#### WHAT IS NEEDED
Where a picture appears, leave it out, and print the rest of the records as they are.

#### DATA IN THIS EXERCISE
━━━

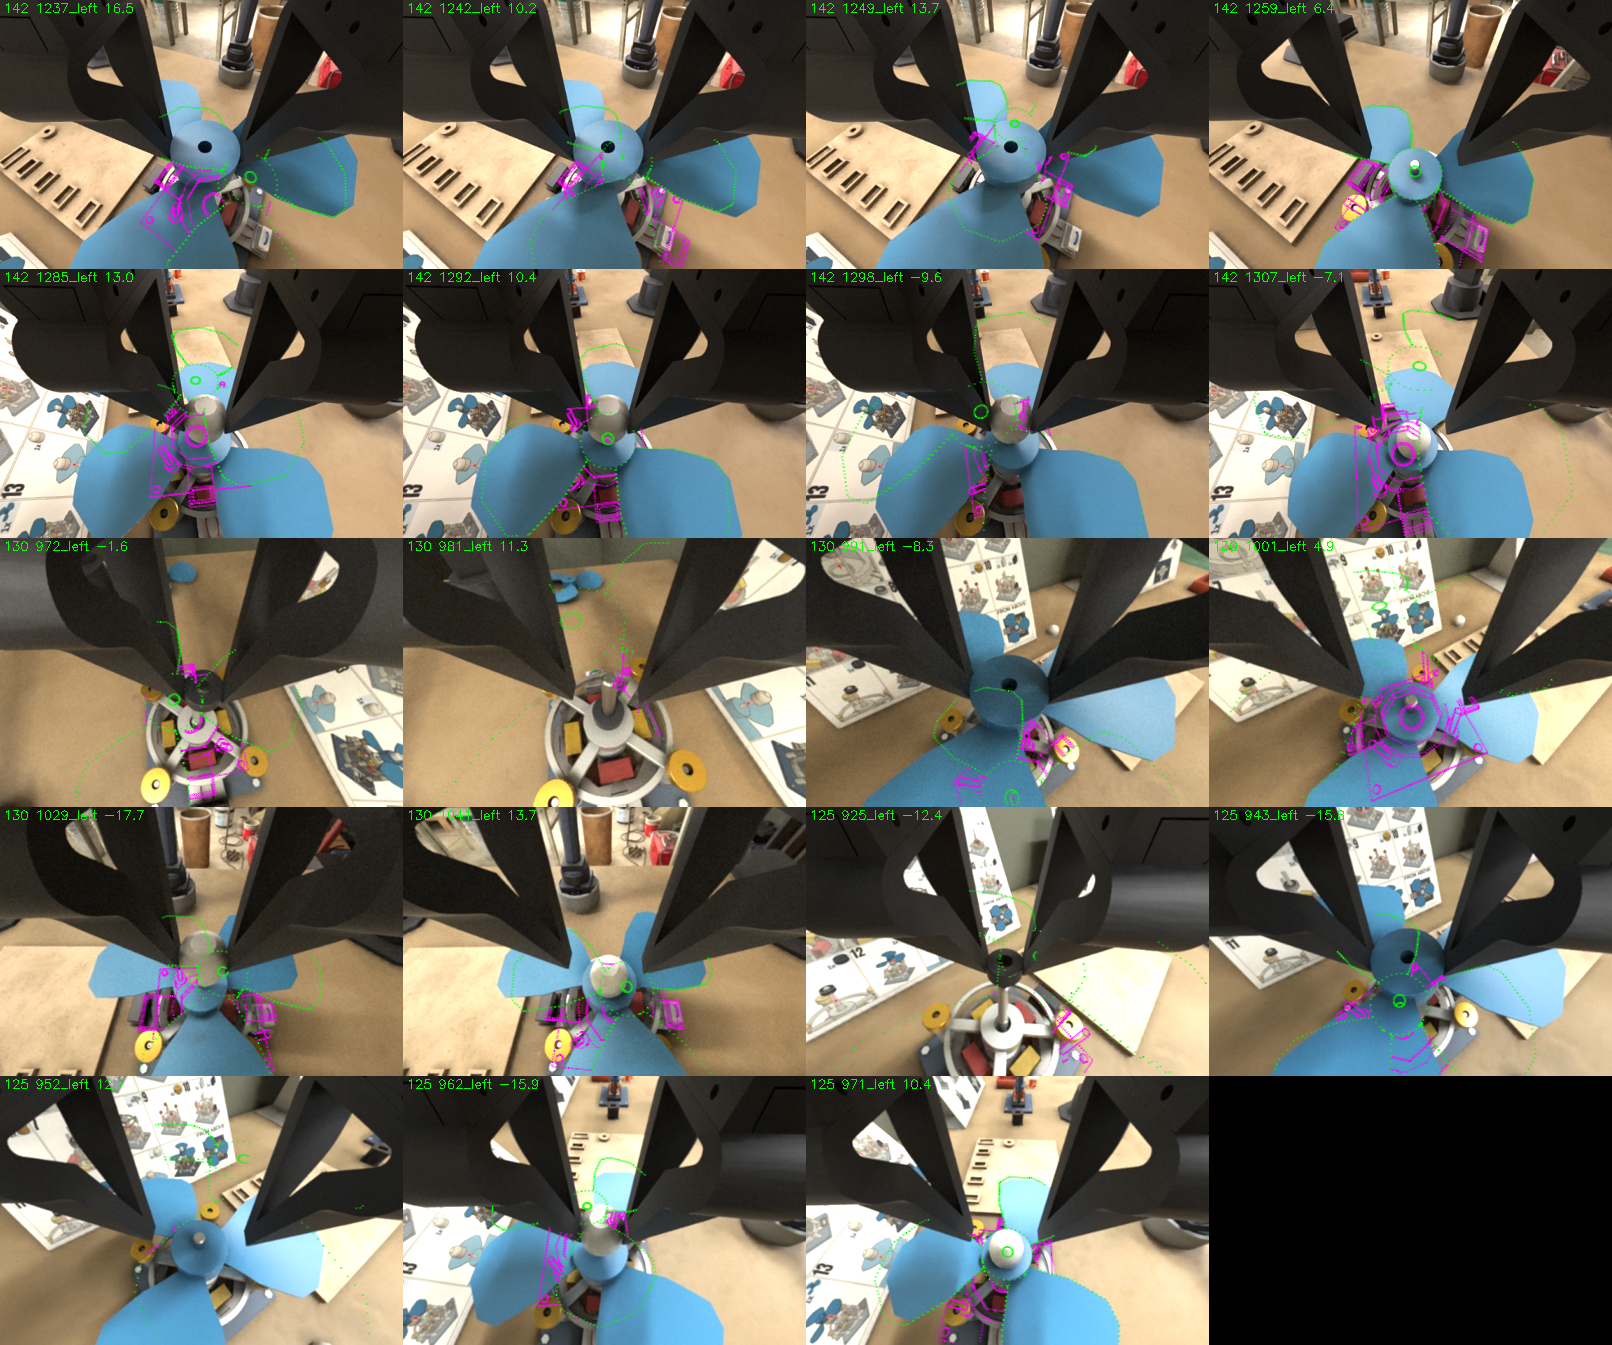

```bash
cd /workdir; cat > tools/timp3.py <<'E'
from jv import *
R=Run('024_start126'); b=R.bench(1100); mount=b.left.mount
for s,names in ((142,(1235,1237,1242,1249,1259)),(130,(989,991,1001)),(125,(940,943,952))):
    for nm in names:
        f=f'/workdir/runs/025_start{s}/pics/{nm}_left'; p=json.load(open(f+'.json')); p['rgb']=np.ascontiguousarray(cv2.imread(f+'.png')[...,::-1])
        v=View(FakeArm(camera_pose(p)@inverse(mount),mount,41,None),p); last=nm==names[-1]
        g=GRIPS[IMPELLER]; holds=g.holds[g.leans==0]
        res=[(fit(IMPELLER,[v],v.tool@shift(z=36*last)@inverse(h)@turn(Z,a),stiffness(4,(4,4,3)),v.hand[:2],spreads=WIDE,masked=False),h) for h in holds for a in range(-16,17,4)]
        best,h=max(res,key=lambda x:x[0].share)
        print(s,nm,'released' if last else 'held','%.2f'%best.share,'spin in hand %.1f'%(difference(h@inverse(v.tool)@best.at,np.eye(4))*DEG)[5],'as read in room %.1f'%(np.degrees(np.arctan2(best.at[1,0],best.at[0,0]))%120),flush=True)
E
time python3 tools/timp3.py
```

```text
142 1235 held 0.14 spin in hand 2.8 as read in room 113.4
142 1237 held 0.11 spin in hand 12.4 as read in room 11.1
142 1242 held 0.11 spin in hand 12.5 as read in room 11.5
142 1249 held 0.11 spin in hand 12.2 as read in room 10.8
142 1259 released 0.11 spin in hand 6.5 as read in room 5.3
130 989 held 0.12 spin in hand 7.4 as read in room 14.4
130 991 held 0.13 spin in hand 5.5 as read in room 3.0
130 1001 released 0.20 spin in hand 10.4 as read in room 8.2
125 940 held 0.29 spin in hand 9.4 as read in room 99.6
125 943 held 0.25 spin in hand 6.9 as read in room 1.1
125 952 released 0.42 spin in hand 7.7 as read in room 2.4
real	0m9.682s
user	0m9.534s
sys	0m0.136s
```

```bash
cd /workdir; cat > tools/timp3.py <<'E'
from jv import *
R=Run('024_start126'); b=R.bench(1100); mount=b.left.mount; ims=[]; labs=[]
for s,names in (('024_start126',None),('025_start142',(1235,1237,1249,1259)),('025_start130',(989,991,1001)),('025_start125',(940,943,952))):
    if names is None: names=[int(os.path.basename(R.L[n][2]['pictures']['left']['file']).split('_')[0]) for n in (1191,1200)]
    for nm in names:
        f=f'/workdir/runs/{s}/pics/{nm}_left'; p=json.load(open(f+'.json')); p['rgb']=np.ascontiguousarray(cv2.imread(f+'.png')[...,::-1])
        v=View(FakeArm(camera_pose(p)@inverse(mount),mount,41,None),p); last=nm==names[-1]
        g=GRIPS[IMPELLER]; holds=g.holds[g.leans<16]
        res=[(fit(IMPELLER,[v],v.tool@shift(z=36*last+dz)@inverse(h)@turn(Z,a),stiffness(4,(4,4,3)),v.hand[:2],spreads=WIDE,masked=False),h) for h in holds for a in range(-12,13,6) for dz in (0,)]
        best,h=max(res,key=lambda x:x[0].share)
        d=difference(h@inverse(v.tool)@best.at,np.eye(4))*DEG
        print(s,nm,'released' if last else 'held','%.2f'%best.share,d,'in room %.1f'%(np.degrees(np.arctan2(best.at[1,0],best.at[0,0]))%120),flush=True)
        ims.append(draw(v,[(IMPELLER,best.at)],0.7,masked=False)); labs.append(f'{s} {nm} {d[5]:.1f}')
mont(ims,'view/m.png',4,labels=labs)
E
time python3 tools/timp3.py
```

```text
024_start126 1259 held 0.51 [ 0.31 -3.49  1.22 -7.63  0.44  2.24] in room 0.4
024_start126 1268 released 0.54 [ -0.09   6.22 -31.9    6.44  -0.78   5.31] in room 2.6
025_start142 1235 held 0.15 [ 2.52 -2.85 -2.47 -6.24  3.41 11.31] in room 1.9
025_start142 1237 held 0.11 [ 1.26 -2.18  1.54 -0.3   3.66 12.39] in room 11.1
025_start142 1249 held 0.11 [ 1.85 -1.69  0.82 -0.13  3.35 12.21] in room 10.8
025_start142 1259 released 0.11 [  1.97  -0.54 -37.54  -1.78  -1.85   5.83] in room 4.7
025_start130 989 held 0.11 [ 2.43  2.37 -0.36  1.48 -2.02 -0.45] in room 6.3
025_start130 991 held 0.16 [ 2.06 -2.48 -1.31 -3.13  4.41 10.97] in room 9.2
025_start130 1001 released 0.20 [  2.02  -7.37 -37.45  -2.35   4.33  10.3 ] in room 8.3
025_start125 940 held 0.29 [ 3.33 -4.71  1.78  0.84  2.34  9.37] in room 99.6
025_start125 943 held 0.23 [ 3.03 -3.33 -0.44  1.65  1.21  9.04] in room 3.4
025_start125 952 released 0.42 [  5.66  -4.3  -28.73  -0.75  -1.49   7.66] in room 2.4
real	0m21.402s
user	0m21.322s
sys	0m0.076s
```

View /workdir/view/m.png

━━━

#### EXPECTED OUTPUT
```bash
cd /workdir; cat > tools/timp3.py <<'E'
from jv import *
R=Run('024_start126'); b=R.bench(1100); mount=b.left.mount
for s,names in ((142,(1235,1237,1242,1249,1259)),(130,(989,991,1001)),(125,(940,943,952))):
    for nm in names:
        f=f'/workdir/runs/025_start{s}/pics/{nm}_left'; p=json.load(open(f+'.json')); p['rgb']=np.ascontiguousarray(cv2.imread(f+'.png')[...,::-1])
        v=View(FakeArm(camera_pose(p)@inverse(mount),mount,41,None),p); last=nm==names[-1]
        g=GRIPS[IMPELLER]; holds=g.holds[g.leans==0]
        res=[(fit(IMPELLER,[v],v.tool@shift(z=36*last)@inverse(h)@turn(Z,a),stiffness(4,(4,4,3)),v.hand[:2],spreads=WIDE,masked=False),h) for h in holds for a in range(-16,17,4)]
        best,h=max(res,key=lambda x:x[0].share)
        print(s,nm,'released' if last else 'held','%.2f'%best.share,'spin in hand %.1f'%(difference(h@inverse(v.tool)@best.at,np.eye(4))*DEG)[5],'as read in room %.1f'%(np.degrees(np.arctan2(best.at[1,0],best.at[0,0]))%120),flush=True)
E
time python3 tools/timp3.py
```

```text
142 1235 held 0.14 spin in hand 2.8 as read in room 113.4
142 1237 held 0.11 spin in hand 12.4 as read in room 11.1
142 1242 held 0.11 spin in hand 12.5 as read in room 11.5
142 1249 held 0.11 spin in hand 12.2 as read in room 10.8
142 1259 released 0.11 spin in hand 6.5 as read in room 5.3
130 989 held 0.12 spin in hand 7.4 as read in room 14.4
130 991 held 0.13 spin in hand 5.5 as read in room 3.0
130 1001 released 0.20 spin in hand 10.4 as read in room 8.2
125 940 held 0.29 spin in hand 9.4 as read in room 99.6
125 943 held 0.25 spin in hand 6.9 as read in room 1.1
125 952 released 0.42 spin in hand 7.7 as read in room 2.4
real	0m9.682s
user	0m9.534s
sys	0m0.136s
```

```bash
cd /workdir; cat > tools/timp3.py <<'E'
from jv import *
R=Run('024_start126'); b=R.bench(1100); mount=b.left.mount; ims=[]; labs=[]
for s,names in (('024_start126',None),('025_start142',(1235,1237,1249,1259)),('025_start130',(989,991,1001)),('025_start125',(940,943,952))):
    if names is None: names=[int(os.path.basename(R.L[n][2]['pictures']['left']['file']).split('_')[0]) for n in (1191,1200)]
    for nm in names:
        f=f'/workdir/runs/{s}/pics/{nm}_left'; p=json.load(open(f+'.json')); p['rgb']=np.ascontiguousarray(cv2.imread(f+'.png')[...,::-1])
        v=View(FakeArm(camera_pose(p)@inverse(mount),mount,41,None),p); last=nm==names[-1]
        g=GRIPS[IMPELLER]; holds=g.holds[g.leans<16]
        res=[(fit(IMPELLER,[v],v.tool@shift(z=36*last+dz)@inverse(h)@turn(Z,a),stiffness(4,(4,4,3)),v.hand[:2],spreads=WIDE,masked=False),h) for h in holds for a in range(-12,13,6) for dz in (0,)]
        best,h=max(res,key=lambda x:x[0].share)
        d=difference(h@inverse(v.tool)@best.at,np.eye(4))*DEG
        print(s,nm,'released' if last else 'held','%.2f'%best.share,d,'in room %.1f'%(np.degrees(np.arctan2(best.at[1,0],best.at[0,0]))%120),flush=True)
        ims.append(draw(v,[(IMPELLER,best.at)],0.7,masked=False)); labs.append(f'{s} {nm} {d[5]:.1f}')
mont(ims,'view/m.png',4,labels=labs)
E
time python3 tools/timp3.py
```

```text
024_start126 1259 held 0.51 [ 0.31 -3.49  1.22 -7.63  0.44  2.24] in room 0.4
024_start126 1268 released 0.54 [ -0.09   6.22 -31.9    6.44  -0.78   5.31] in room 2.6
025_start142 1235 held 0.15 [ 2.52 -2.85 -2.47 -6.24  3.41 11.31] in room 1.9
025_start142 1237 held 0.11 [ 1.26 -2.18  1.54 -0.3   3.66 12.39] in room 11.1
025_start142 1249 held 0.11 [ 1.85 -1.69  0.82 -0.13  3.35 12.21] in room 10.8
025_start142 1259 released 0.11 [  1.97  -0.54 -37.54  -1.78  -1.85   5.83] in room 4.7
025_start130 989 held 0.11 [ 2.43  2.37 -0.36  1.48 -2.02 -0.45] in room 6.3
025_start130 991 held 0.16 [ 2.06 -2.48 -1.31 -3.13  4.41 10.97] in room 9.2
025_start130 1001 released 0.20 [  2.02  -7.37 -37.45  -2.35   4.33  10.3 ] in room 8.3
025_start125 940 held 0.29 [ 3.33 -4.71  1.78  0.84  2.34  9.37] in room 99.6
025_start125 943 held 0.23 [ 3.03 -3.33 -0.44  1.65  1.21  9.04] in room 3.4
025_start125 952 released 0.42 [  5.66  -4.3  -28.73  -0.75  -1.49   7.66] in room 2.4
real	0m21.402s
user	0m21.322s
sys	0m0.076s
```

View /workdir/view/m.png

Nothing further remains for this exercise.